Starting Dask Scheduler on Node1 (4CPU, 8GB):
Dask Scheduler: dask-scheduler --host 0.0.0.0 --port 8786
Starting Workers on Node2(8CPU, 32GB) and Node3 (8CPU, 32GB): Dask Worker:
dask-worker tcp://http://xxx.xxx.xxx.xxx:8786 --nanny-port 3000:3004 --worker-port 3100:3104 --dashboard-address :8789
Here is my prototype, redacted some_private_processing
and some_processing
methods:
import glob
import pandas as pd
from dask.distributed import Client
N_CORES = 16
THREADS_PER_WORKER = 2
dask_cluster = Client(
'127.0.0.1:8786'
)
def get_clean_str1(str1):
ret_tuple = None, False, True, None, False
if not str1:
return ret_tuple
if string_validators(str1) is not True:
return ret_tuple
data = some_processing(str1)
match_flag = False
if str1 == data.get('formated_str1'):
match_flag = True
private_data = some_private_processing(str1)
private_match_flag = False
if str1 == private_data.get('formated_private_str1'):
private_match_flag = True
ret_tuple = str1, match_flag, False, private_str1, private_match_flag
return ret_tuple
files = [
'part-00000-abcd.gz.parquet',
'part-00001-abcd.gz.parquet',
'part-00002-abcd.gz.parquet',
]
print('Starting...')
for idx, each_file in enumerate(files):
dask_cluster.restart()
print(f'Processing file {idx}: {each_file}')
all_str1s_df = pd.read_parquet(
each_file,
engine='pyarrow'
)
print(f'Read file {idx}: {each_file}')
all_str1s_df = dd.from_pandas(all_str1s_df, npartitions=16000)
print(f'Starting file processing {idx}: {each_file}')
str1_res_tuple = all_str1s_df.map_partitions(
lambda part: part.apply(
lambda x: get_clean_str1(x['str1']),
axis=1
),
meta=tuple
)
(clean_str1,
match_flag,
bad_str1_flag,
private_str1,
private_match_flag) = zip(*str1_res_tuple)
all_str1s_df = all_str1s_df.assign(
clean_str1=pd.Series(clean_str1)
)
all_str1s_df = all_str1s_df.assign(
match_flag=pd.Series(match_flag)
)
all_str1s_df = all_str1s_df.assign(
bad_str1_flag=pd.Series(bad_str1_flag)
)
all_str1s_df = all_str1s_df.assign(
private_str1=pd.Series(private_str1)
)
all_str1s_df = all_str1s_df.assign(
private_match_flag=pd.Series(private_match_flag)
)
all_str1s_df = all_str1s_df[
all_str1s_df['match_flag'] == False
]
all_str1s_df = all_str1s_df.repartition(npartitions=200)
all_str1s_df.to_csv(
f'results-str1s-{idx}-*.csv'
)
print(f'Finished file {idx}: {each_file}')
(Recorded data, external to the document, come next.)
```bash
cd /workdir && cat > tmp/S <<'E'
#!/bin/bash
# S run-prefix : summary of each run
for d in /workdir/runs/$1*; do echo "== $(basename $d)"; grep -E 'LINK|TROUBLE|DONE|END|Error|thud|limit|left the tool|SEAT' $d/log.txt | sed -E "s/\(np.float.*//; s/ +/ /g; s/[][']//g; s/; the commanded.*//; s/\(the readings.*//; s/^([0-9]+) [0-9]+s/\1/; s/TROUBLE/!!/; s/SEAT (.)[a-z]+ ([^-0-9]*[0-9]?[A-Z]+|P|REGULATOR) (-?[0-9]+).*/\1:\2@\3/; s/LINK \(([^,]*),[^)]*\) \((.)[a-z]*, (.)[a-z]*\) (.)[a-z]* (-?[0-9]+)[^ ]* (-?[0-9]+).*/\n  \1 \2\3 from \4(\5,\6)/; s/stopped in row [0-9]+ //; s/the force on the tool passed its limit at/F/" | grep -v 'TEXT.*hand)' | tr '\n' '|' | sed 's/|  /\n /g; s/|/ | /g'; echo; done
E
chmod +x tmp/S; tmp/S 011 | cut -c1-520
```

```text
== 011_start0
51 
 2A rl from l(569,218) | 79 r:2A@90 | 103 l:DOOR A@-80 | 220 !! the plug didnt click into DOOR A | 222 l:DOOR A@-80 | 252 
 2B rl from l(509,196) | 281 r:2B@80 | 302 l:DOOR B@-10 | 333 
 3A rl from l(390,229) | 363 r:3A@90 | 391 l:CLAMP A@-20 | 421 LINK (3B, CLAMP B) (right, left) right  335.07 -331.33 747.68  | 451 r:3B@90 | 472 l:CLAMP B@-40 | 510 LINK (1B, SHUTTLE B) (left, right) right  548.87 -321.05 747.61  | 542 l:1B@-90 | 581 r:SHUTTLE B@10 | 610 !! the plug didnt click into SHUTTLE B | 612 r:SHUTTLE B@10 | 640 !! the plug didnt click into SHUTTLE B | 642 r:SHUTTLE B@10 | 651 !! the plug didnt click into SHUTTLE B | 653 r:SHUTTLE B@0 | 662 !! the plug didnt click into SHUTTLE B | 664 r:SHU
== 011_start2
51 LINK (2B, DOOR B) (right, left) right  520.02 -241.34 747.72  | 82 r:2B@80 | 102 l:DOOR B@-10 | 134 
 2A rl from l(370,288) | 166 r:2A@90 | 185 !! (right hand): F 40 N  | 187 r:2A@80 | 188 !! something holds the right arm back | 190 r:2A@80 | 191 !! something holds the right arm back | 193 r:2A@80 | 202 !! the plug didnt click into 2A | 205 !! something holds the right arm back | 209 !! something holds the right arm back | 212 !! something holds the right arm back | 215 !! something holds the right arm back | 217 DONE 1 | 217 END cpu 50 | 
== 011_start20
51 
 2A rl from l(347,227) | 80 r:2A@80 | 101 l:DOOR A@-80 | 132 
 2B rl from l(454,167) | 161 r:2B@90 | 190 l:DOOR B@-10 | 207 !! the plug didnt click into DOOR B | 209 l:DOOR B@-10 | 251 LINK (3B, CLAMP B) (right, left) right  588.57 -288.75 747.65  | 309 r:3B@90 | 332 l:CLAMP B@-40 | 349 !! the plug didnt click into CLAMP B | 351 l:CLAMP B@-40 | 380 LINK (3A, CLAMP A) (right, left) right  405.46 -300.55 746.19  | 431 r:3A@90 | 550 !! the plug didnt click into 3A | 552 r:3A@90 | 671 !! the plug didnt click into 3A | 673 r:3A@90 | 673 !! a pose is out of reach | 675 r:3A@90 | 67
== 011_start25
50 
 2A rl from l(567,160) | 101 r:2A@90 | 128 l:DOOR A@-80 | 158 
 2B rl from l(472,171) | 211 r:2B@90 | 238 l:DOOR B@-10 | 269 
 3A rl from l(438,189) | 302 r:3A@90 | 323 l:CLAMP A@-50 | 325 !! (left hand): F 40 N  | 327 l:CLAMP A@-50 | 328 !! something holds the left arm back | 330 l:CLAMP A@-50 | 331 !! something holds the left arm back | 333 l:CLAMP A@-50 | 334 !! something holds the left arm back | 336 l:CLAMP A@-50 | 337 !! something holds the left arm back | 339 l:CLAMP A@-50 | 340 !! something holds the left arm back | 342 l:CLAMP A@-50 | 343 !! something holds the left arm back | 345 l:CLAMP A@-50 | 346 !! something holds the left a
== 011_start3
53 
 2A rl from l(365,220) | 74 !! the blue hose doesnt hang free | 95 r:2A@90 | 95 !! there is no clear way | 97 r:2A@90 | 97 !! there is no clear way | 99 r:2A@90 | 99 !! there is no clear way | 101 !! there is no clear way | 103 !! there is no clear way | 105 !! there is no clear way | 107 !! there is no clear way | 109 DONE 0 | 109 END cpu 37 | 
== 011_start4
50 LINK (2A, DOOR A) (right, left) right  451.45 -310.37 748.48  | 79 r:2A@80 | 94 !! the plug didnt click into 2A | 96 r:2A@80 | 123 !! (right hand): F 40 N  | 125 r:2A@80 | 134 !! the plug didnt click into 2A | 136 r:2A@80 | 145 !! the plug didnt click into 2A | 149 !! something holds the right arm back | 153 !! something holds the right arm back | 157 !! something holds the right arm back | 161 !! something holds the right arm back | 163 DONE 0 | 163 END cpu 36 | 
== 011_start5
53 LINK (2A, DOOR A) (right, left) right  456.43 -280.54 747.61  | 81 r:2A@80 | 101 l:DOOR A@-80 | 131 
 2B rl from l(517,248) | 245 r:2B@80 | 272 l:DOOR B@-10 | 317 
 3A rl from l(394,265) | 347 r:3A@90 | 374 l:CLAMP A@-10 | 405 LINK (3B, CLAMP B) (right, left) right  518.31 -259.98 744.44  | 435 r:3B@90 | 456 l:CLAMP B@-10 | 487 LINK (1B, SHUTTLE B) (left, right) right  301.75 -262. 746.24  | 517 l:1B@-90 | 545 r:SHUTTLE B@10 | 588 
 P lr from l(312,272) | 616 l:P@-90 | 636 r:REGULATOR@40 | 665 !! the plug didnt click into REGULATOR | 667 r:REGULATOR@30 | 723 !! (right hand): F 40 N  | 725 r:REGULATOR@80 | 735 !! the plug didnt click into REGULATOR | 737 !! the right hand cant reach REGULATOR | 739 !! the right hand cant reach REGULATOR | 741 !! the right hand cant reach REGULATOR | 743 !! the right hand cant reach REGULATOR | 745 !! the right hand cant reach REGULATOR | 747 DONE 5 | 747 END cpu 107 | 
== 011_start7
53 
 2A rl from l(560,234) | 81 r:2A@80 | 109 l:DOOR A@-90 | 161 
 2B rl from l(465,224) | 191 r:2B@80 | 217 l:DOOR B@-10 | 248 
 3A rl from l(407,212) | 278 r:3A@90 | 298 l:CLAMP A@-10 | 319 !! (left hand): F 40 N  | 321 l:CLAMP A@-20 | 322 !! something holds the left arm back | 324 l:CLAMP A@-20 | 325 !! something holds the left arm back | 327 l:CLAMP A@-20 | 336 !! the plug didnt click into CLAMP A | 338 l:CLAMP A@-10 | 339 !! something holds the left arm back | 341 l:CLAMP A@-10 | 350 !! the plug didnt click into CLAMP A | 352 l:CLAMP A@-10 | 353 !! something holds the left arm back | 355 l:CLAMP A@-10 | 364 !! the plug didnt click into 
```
This processing is taking more than 8hours and I see all the data is being processed only on one node either on Node2 or Node3 but not on both Node2 and Node3.
Need help to understand the insights and to understand where I am doing wrong to make this simple data transformation to run for more than 8hours and still not yet completed.